I tried rebooting from the instal DVD and running Apple Hardware Test, but it gives everything a tick and comes up with...


Default boot device: Hard Drive:

Serial-ATA bus: 0, ID: 0


Not sure whether this means it likes it, or it's not seeing the drive at all...


The drive never appears on the desktop, and if I start up holding Alt to select the startup drive, it doesn't appear as an option.


Have had a look inside, and made sure the drive connectors are in place - they seem fine - what's my next move?

G5 PPC Dual 2.3, Mac OS X (10.4.11), 2.5 GB DDR SDRAM

Posted on Nov 22, 2012 4:42 AM

Reply
17 replies

Nov 22, 2012 7:57 AM in response to gordon k

Boot to the Installer/Utilities DVD, but do not Install. Answer only the "what language" question, but do not proceed.


Wait a quarter minute for the menu Bar to be drawn, then select Disk Utility off the Utilities menu or the Installer menu.


Select your Boot Drive. check the SMART Status for "verified". click ( Repair Disk ). repeat until clean or stuck, then report the EXACT wording of any remaining Error messages.

Nov 23, 2012 7:08 AM in response to gordon k

Disk Utility lives in the world between Physical Drives and Logical Volumes. If Disk Utility cannot see that drive, the drive may have cabling or power issues, and otherwise the drive has died.


The PRAM battery can cause problems mounting drives and starting up in general, but failure to see the drive in Disk Utility is definitive. That drive, in its current state, cannot be repaired, initialized, or mounted. It's dead.

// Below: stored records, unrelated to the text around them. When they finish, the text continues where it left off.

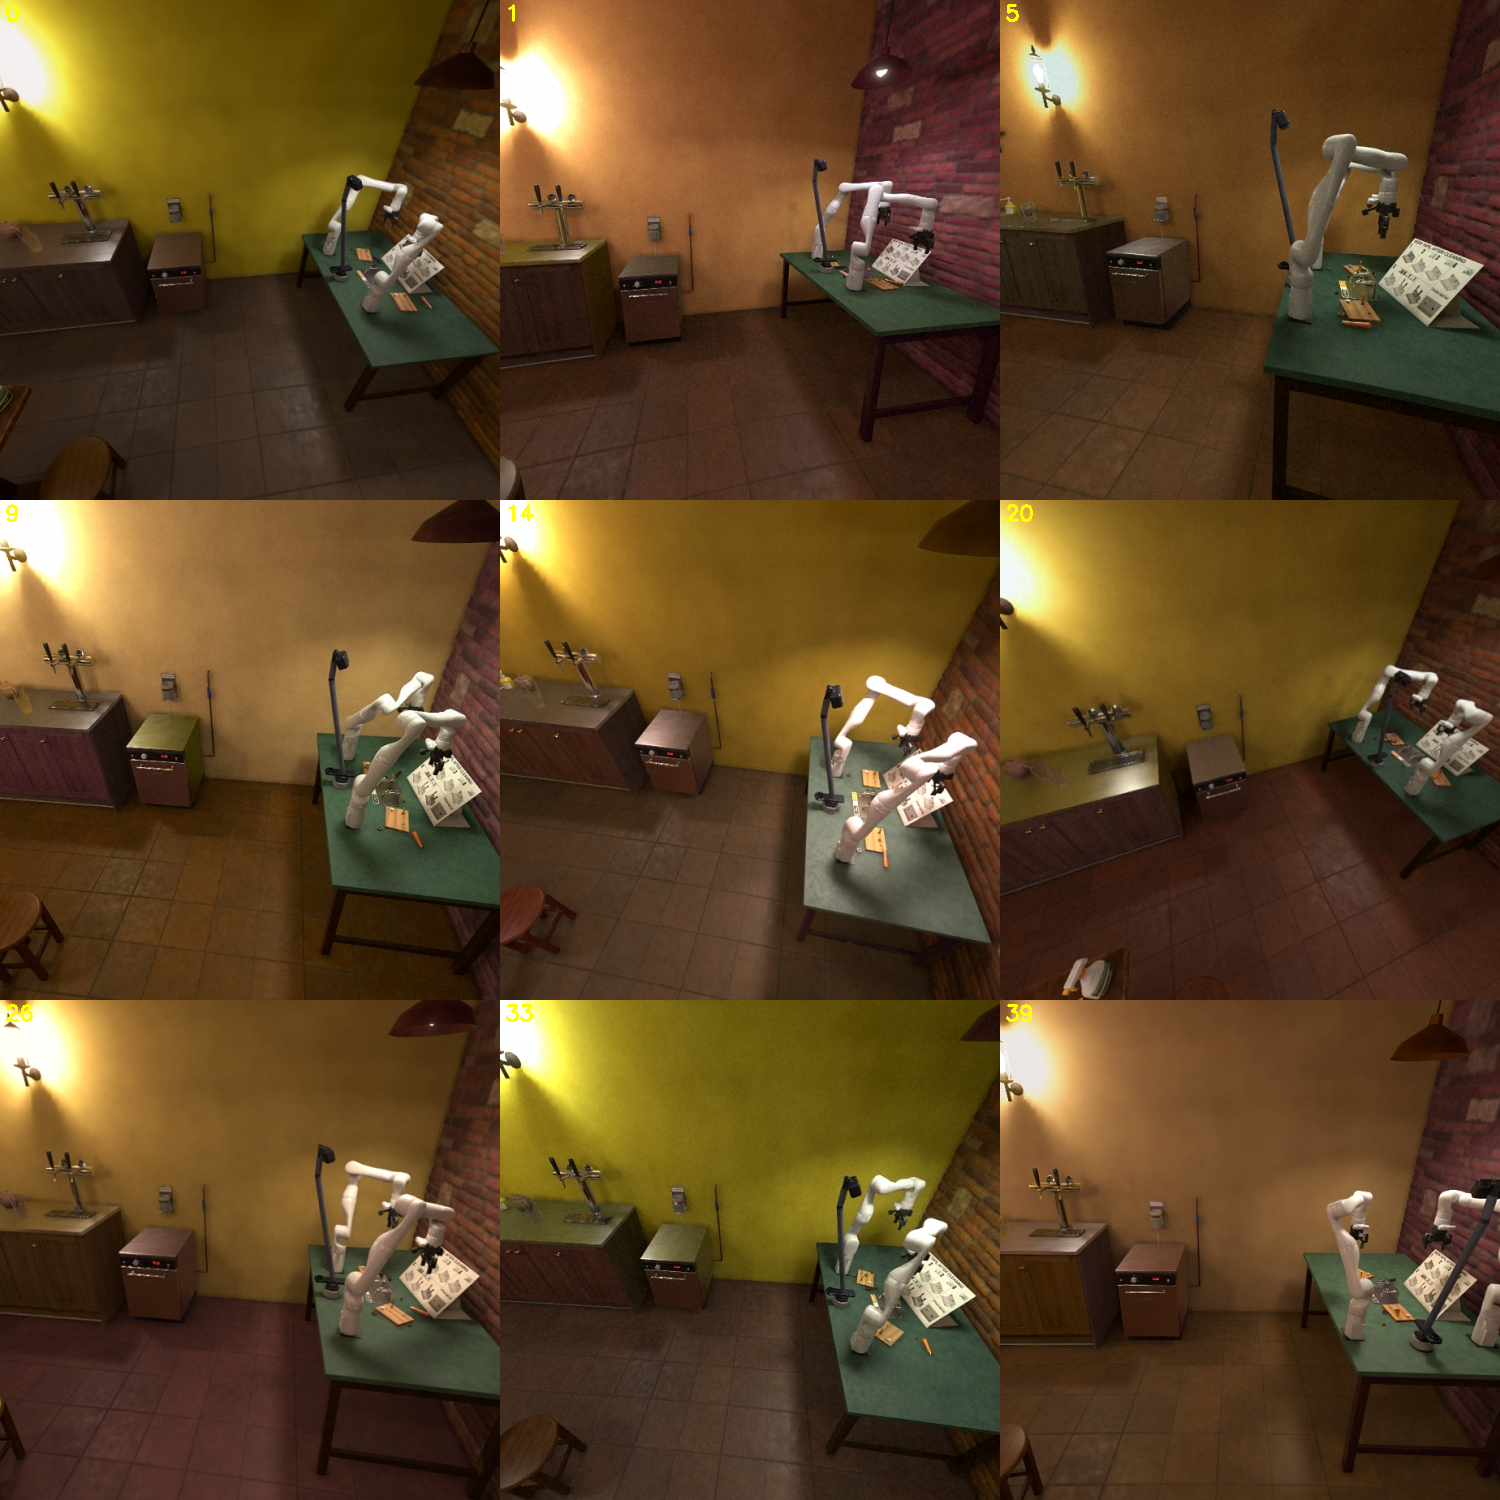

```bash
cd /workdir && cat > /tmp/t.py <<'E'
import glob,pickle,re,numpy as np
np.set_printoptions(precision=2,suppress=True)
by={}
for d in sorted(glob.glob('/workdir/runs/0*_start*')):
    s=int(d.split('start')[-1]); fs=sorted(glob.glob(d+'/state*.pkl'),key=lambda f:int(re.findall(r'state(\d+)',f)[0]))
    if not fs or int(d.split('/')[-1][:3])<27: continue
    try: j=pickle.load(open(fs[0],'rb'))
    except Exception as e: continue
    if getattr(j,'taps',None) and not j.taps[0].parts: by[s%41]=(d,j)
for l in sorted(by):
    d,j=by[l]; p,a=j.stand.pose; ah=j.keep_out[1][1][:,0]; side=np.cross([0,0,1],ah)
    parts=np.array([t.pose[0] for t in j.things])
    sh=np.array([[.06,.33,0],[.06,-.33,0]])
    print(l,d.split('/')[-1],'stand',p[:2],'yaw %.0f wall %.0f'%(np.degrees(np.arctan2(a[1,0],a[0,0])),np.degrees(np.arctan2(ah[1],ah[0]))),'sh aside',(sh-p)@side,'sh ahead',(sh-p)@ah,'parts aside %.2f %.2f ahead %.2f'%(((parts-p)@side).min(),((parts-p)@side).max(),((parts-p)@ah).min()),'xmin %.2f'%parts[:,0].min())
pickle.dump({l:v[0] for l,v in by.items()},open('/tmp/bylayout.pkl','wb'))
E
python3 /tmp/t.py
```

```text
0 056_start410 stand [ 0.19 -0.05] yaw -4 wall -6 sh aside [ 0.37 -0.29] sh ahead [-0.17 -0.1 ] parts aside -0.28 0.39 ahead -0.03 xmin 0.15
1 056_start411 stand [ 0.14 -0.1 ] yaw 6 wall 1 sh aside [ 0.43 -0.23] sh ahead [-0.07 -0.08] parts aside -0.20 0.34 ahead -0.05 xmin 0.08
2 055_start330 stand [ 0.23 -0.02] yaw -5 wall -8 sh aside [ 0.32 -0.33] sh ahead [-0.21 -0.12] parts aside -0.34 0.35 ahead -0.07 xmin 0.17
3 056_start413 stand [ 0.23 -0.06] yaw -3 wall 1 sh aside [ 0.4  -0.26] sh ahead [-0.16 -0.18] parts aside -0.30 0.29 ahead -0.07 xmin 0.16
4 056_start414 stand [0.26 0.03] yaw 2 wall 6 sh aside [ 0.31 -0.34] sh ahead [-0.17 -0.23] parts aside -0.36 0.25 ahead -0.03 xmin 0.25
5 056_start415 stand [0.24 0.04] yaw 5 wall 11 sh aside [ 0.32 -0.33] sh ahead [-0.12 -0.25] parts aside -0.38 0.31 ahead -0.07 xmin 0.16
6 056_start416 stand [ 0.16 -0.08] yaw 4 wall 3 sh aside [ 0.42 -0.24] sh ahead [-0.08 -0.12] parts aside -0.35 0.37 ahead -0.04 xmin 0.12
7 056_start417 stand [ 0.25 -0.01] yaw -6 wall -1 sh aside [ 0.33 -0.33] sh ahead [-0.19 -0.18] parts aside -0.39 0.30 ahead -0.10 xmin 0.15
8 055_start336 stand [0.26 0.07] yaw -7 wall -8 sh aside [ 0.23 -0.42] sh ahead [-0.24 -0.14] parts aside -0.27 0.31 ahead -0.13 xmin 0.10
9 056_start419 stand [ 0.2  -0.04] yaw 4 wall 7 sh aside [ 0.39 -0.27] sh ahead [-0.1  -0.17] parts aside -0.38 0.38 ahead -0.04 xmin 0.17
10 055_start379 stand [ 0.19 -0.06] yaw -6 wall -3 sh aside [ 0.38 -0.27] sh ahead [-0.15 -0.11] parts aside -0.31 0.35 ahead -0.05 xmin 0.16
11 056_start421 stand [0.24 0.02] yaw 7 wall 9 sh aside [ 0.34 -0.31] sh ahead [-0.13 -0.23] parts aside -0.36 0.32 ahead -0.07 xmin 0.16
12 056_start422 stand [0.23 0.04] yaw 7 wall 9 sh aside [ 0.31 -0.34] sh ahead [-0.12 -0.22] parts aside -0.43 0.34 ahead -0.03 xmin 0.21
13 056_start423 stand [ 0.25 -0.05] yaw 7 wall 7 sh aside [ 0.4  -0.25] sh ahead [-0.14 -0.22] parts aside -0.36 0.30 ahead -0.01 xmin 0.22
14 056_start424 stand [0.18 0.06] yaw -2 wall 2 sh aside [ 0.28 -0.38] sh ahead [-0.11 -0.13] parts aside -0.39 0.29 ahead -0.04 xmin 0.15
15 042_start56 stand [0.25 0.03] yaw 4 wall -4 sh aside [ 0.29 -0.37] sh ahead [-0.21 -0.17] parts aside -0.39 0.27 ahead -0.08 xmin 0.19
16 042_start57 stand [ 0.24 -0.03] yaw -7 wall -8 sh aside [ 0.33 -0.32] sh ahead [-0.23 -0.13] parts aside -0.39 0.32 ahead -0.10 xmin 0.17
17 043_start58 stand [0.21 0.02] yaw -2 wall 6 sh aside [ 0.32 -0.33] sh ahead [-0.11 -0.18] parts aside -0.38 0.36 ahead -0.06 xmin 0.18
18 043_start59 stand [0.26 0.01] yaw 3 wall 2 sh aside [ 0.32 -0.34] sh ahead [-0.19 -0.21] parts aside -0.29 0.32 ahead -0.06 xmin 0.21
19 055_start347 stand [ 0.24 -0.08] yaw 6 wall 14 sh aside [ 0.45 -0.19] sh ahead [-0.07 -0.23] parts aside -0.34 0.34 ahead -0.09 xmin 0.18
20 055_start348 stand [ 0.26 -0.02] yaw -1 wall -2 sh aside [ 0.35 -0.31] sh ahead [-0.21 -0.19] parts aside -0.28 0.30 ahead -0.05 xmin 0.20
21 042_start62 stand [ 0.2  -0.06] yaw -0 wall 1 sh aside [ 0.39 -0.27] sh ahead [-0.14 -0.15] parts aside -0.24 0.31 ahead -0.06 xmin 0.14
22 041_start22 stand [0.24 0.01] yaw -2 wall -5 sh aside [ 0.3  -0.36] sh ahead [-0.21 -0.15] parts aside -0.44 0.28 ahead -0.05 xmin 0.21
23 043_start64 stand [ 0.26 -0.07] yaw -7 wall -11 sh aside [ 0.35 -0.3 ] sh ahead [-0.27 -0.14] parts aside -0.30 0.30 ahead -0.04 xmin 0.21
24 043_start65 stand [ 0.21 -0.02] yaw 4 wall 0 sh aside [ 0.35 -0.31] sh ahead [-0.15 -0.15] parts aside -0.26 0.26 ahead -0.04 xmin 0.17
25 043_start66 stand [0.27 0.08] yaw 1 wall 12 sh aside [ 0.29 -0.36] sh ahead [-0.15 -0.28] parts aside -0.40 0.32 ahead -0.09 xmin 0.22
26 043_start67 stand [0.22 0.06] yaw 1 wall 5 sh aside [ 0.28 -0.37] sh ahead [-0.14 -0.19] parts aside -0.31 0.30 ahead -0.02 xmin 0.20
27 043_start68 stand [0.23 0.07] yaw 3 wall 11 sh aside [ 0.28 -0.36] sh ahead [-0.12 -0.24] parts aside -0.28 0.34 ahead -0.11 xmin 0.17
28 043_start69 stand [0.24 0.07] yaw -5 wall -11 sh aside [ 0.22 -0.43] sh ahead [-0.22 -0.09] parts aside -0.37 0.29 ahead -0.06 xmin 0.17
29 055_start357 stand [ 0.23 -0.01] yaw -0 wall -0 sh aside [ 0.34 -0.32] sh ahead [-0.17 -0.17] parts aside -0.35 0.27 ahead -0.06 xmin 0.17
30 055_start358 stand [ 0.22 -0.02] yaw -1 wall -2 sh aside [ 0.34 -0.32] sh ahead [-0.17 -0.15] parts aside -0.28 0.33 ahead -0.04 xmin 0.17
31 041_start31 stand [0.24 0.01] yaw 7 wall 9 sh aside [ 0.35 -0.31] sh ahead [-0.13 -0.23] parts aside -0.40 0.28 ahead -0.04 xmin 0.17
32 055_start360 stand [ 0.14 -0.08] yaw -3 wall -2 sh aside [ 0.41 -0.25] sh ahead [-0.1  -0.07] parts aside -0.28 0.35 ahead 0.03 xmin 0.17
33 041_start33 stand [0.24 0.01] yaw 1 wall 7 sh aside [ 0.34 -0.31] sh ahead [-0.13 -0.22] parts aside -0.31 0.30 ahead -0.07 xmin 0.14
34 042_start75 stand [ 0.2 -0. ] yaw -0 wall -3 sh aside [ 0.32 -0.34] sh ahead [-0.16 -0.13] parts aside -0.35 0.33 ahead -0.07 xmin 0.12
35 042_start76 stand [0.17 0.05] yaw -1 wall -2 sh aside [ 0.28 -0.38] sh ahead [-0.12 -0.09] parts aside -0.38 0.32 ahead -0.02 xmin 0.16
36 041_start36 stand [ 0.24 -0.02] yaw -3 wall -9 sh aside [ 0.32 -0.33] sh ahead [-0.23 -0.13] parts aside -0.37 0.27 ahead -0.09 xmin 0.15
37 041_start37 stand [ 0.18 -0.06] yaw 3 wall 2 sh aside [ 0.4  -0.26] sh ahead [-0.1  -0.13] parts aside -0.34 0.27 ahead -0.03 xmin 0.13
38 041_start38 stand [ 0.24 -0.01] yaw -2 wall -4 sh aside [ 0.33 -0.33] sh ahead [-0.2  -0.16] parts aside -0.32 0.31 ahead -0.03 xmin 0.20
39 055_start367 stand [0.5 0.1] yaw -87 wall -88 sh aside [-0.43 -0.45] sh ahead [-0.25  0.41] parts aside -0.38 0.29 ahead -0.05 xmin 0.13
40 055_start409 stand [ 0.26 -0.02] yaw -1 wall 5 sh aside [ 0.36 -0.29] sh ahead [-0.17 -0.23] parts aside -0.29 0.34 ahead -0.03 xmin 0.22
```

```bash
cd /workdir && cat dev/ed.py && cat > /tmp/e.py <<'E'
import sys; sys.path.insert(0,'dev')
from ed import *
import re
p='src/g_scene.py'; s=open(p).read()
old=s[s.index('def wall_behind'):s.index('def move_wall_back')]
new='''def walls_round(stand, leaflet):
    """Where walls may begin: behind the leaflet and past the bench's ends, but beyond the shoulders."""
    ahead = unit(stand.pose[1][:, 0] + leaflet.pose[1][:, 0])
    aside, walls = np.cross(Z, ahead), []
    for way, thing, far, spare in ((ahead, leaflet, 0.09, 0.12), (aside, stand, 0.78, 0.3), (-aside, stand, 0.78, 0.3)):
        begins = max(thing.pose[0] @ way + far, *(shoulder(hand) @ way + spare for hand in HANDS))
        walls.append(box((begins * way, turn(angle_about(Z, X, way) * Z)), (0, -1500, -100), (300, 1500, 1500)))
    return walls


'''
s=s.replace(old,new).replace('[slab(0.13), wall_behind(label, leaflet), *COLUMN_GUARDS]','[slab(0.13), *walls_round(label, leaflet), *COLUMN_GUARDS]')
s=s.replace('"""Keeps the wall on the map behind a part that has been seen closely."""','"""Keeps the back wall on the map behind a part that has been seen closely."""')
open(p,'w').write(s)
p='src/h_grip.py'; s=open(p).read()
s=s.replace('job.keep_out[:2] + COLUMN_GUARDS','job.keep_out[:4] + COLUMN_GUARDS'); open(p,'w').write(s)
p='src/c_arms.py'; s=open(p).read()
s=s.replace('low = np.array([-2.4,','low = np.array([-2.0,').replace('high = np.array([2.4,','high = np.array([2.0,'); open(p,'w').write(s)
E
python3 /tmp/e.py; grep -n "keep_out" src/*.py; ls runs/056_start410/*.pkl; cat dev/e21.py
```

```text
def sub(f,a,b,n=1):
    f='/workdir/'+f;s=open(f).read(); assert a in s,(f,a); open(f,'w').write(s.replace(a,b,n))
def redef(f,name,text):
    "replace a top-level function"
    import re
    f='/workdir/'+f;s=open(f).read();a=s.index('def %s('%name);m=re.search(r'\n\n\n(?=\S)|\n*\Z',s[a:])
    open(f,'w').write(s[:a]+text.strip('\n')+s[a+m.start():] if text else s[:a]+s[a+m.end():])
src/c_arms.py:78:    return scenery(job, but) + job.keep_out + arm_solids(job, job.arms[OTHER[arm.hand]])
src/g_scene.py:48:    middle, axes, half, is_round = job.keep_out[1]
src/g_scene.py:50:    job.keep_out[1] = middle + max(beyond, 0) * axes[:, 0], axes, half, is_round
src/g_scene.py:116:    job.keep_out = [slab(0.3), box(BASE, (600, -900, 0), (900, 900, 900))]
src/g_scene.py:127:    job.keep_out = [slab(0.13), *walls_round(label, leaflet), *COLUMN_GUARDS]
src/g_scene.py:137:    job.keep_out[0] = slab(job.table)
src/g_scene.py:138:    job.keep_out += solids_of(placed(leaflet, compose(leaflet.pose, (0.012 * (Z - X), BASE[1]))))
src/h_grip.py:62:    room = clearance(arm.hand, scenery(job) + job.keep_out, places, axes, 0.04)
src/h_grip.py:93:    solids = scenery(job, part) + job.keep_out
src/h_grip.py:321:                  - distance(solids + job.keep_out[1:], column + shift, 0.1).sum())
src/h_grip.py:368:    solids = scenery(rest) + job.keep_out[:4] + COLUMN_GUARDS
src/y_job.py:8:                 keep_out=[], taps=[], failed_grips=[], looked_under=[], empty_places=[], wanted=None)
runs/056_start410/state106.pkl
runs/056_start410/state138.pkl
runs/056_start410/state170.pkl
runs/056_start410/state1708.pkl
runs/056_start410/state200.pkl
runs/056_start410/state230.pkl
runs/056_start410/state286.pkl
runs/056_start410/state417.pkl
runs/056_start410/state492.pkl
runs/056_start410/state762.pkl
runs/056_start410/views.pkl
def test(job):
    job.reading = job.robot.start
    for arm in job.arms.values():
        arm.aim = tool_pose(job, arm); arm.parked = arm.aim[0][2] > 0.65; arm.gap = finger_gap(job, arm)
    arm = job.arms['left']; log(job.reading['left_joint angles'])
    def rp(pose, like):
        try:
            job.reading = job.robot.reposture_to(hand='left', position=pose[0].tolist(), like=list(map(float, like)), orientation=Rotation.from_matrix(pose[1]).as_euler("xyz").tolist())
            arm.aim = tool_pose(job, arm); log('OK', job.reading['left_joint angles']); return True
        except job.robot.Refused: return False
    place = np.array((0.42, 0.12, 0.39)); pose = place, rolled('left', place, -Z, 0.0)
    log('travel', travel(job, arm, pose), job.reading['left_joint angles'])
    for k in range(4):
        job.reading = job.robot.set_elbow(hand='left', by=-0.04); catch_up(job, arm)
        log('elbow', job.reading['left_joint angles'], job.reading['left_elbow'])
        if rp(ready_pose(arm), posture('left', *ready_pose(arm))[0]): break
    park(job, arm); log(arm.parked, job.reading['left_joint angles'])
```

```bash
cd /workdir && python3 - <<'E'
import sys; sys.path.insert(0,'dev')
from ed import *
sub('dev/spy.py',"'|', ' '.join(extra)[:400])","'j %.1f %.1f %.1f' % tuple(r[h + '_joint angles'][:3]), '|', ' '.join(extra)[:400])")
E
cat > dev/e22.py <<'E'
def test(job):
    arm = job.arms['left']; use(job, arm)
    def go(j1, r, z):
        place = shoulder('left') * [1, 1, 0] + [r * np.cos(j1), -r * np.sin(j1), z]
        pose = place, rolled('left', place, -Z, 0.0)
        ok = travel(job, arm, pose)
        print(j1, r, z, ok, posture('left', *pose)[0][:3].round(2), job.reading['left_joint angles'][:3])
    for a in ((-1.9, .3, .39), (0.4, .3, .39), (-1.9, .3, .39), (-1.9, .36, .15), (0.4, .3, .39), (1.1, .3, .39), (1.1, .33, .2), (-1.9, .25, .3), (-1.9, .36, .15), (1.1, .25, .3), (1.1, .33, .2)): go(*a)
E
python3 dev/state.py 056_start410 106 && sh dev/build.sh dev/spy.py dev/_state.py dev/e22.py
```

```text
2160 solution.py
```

Nov 27, 2012 7:55 AM in response to gordon k

Any working SATA drive is electrically compatible, and should be recognized as present, show its Make&Model, and show a reasonable non-zero size.


Any such drive in 3.5" form factor will fit on the sled and line up easily.


Any such drive can be erased/partitioned with MacOS X 10.4 or later, even if it uses 4K blocks instead of the traditional 0.5K blocks.


You cannot find a list of what is/is not compatible because Macs and Mac OS X are so widely compatible.

Nov 27, 2012 8:53 AM in response to Grant Bennet-Alder

Grant Bennet-Alder wrote:


Any working SATA drive is electrically compatible, and should be recognized as present, show its Make&Model, and show a reasonable non-zero size.


Any such drive in 3.5" form factor will fit on the sled and line up easily.


Any such drive can be erased/partitioned with MacOS X 10.4 or later, even if it uses 4K blocks instead of the traditional 0.5K blocks.


You cannot find a list of what is/is not compatible because Macs and Mac OS X are so widely compatible.

That's what I thought - thanks again for your help.

Dec 4, 2012 10:30 AM in response to gordon k

OK, bought a replacement internal drive, but when I fitted the new drive, same problem - Disk Utility doesn't see it at all.


I am guessing the G5's internal power supply that feeds the drives has gone, but I don't know what to do next.


Make an appointment at the Genius Bar at the Apple Store? Or is there anything else I can try that might shed some light?